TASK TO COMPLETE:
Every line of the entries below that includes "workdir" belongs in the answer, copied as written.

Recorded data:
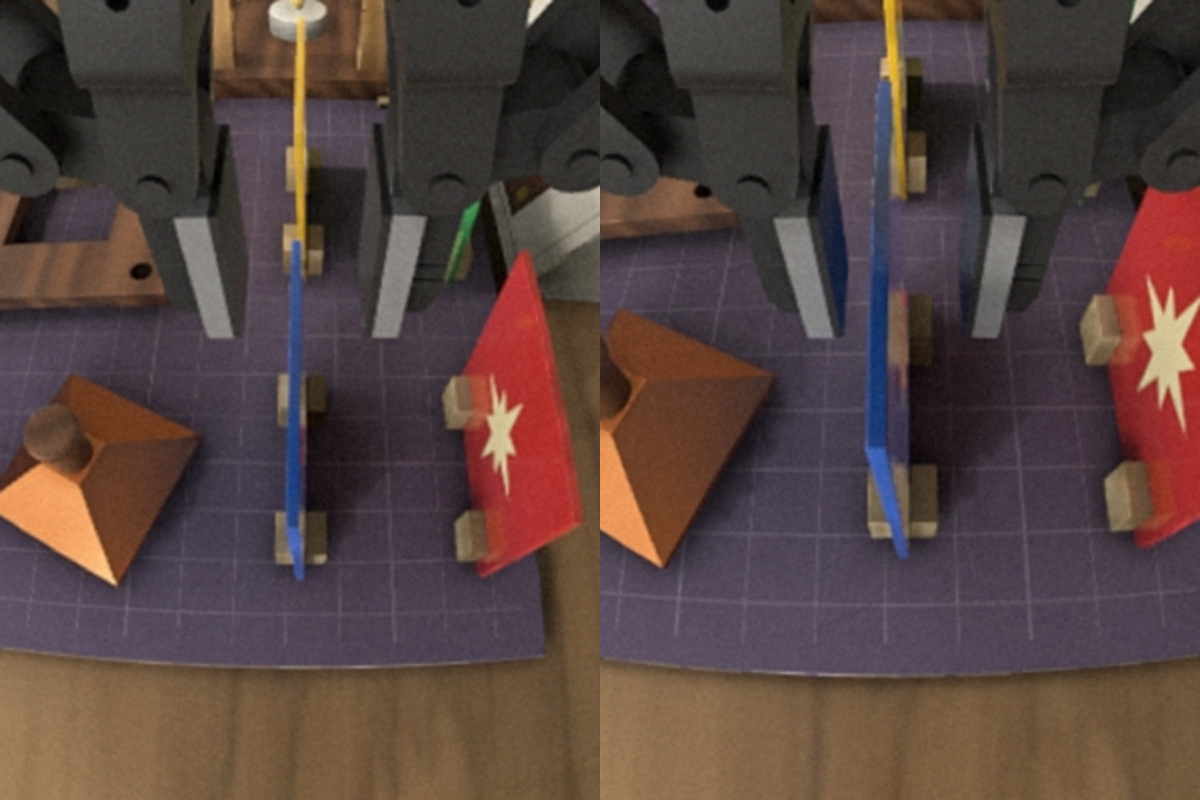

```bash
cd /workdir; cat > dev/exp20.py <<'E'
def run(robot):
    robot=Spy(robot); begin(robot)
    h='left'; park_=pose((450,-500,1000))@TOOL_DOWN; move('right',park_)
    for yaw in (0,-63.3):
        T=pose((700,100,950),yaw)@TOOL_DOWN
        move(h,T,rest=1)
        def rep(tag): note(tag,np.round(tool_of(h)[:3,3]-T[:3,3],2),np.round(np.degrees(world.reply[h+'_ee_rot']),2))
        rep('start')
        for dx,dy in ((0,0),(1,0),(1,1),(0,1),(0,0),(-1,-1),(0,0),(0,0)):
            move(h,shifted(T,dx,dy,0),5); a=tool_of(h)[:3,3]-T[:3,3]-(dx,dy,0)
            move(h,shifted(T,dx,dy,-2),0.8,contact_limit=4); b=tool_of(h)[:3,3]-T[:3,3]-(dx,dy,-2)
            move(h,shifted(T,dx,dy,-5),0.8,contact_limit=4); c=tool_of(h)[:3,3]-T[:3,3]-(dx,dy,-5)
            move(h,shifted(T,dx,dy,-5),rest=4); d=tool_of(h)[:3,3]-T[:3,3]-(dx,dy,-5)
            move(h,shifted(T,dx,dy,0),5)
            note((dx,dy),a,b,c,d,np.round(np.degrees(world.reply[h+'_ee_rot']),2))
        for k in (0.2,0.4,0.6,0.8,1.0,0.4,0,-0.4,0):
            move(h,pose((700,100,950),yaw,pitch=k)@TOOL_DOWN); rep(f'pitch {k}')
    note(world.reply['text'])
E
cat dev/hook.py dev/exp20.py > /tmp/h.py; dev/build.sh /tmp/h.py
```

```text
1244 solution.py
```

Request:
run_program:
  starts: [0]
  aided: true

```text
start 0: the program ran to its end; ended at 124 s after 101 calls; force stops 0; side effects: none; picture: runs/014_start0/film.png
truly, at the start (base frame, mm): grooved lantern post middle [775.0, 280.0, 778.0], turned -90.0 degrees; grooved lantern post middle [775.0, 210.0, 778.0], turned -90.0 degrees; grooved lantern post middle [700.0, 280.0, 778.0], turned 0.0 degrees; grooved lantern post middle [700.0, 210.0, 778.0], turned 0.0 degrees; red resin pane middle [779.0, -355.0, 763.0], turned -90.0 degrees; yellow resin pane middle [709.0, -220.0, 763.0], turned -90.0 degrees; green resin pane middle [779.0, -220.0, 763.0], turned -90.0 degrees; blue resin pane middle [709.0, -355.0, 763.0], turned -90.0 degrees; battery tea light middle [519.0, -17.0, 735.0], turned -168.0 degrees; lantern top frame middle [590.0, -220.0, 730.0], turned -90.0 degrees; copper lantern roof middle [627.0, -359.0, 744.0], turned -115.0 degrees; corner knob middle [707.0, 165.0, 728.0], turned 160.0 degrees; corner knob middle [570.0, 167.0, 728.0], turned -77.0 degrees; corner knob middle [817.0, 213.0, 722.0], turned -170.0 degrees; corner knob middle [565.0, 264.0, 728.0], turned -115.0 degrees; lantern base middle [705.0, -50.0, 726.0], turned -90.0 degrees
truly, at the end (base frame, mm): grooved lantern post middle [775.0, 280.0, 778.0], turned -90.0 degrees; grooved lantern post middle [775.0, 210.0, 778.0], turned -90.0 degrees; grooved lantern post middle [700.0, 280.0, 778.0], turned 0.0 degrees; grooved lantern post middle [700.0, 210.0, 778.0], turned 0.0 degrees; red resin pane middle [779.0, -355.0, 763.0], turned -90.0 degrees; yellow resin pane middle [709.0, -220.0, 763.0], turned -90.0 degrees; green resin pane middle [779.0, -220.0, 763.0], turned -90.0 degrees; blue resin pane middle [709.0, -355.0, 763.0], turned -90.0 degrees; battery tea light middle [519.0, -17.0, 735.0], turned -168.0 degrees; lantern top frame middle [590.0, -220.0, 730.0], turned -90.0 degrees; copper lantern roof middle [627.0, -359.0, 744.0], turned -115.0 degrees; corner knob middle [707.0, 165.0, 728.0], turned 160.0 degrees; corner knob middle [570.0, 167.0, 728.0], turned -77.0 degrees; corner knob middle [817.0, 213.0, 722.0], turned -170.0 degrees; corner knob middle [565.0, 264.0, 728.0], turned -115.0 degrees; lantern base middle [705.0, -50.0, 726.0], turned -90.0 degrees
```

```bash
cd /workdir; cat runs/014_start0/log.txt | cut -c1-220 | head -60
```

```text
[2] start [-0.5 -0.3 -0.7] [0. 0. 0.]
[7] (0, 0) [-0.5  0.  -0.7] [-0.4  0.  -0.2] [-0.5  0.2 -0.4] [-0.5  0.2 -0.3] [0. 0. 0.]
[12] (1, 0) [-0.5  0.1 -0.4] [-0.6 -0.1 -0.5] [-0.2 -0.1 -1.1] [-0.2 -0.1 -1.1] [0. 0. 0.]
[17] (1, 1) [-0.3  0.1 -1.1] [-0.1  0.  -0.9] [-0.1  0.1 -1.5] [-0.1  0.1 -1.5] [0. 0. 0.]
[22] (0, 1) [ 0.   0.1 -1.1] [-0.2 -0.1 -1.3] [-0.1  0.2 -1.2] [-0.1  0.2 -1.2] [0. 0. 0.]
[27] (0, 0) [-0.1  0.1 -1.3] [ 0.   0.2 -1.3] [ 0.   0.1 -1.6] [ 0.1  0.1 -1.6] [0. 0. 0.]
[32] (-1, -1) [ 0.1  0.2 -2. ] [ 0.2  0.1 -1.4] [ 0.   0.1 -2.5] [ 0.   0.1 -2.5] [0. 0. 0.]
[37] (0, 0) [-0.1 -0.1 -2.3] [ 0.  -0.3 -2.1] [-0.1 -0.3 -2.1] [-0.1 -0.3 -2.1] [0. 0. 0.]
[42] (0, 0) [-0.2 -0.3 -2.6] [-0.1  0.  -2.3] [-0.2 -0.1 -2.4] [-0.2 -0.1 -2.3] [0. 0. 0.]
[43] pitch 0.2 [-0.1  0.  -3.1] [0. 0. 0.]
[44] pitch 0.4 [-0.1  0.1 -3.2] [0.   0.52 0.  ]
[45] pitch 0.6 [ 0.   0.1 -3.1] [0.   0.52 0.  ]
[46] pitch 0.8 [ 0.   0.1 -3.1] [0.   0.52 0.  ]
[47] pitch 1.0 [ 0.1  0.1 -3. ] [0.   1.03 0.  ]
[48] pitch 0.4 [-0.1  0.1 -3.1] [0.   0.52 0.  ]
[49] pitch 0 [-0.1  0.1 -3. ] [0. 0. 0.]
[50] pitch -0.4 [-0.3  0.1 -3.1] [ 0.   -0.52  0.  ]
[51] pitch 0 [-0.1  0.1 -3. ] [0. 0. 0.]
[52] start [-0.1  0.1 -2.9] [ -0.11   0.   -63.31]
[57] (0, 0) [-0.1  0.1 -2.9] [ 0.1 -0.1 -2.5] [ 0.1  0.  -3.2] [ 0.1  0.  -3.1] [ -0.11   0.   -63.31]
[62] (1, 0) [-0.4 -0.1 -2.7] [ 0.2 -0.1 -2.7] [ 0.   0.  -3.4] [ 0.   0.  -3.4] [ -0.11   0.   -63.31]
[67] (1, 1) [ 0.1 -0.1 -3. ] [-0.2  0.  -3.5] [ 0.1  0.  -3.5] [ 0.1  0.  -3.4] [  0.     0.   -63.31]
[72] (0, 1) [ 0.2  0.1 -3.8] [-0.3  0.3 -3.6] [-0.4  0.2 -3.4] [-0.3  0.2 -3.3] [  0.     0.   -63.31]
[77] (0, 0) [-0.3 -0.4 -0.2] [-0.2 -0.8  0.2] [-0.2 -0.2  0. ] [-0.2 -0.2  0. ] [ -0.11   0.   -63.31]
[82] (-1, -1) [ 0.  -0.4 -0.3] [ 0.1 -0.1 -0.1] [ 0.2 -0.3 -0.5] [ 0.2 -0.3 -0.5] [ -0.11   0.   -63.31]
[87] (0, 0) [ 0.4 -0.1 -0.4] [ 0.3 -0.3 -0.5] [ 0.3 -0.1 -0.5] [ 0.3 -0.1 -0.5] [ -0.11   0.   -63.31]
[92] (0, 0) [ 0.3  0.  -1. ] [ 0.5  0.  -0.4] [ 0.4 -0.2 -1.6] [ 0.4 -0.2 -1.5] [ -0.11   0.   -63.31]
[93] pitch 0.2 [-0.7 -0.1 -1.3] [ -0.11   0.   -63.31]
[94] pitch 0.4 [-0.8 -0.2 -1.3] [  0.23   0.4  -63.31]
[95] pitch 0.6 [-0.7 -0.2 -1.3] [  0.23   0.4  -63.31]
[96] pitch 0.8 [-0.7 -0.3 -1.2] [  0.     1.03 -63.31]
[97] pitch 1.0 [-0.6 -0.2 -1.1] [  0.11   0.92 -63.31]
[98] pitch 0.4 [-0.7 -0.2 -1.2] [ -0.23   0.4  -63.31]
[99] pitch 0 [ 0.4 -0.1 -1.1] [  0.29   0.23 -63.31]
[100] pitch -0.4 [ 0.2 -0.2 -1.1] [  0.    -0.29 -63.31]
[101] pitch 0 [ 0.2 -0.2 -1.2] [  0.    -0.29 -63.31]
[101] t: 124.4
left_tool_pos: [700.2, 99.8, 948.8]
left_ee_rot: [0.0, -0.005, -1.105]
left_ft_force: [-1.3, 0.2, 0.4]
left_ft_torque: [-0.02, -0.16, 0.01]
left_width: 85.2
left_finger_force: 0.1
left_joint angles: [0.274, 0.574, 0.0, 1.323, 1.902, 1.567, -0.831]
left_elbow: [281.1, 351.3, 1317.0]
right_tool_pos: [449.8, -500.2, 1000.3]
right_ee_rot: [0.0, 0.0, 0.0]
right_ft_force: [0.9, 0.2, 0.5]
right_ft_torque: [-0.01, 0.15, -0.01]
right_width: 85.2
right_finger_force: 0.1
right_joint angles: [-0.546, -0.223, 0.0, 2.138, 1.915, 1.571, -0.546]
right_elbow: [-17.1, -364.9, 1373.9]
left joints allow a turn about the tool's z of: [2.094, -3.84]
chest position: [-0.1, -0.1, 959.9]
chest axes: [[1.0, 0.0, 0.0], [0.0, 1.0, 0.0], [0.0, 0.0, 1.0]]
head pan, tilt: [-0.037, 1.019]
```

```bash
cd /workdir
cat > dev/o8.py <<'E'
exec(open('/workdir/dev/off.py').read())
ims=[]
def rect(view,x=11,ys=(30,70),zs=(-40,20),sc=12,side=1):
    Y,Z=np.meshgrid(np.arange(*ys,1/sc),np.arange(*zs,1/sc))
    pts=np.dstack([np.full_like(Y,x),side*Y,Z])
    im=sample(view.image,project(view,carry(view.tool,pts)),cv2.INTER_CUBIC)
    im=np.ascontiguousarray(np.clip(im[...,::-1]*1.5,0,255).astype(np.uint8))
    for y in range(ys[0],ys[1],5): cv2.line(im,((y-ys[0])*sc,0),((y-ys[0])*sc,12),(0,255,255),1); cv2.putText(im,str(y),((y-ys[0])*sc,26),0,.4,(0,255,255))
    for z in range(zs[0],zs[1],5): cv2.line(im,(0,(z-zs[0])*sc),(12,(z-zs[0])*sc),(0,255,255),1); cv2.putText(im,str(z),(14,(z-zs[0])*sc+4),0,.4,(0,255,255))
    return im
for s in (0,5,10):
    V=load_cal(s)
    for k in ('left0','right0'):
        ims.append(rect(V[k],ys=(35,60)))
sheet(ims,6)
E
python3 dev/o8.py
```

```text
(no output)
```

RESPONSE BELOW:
cd /workdir; cat > dev/exp20.py <<'E'
cd /workdir; cat runs/014_start0/log.txt | cut -c1-220 | head -60
cd /workdir
exec(open('/workdir/dev/off.py').read())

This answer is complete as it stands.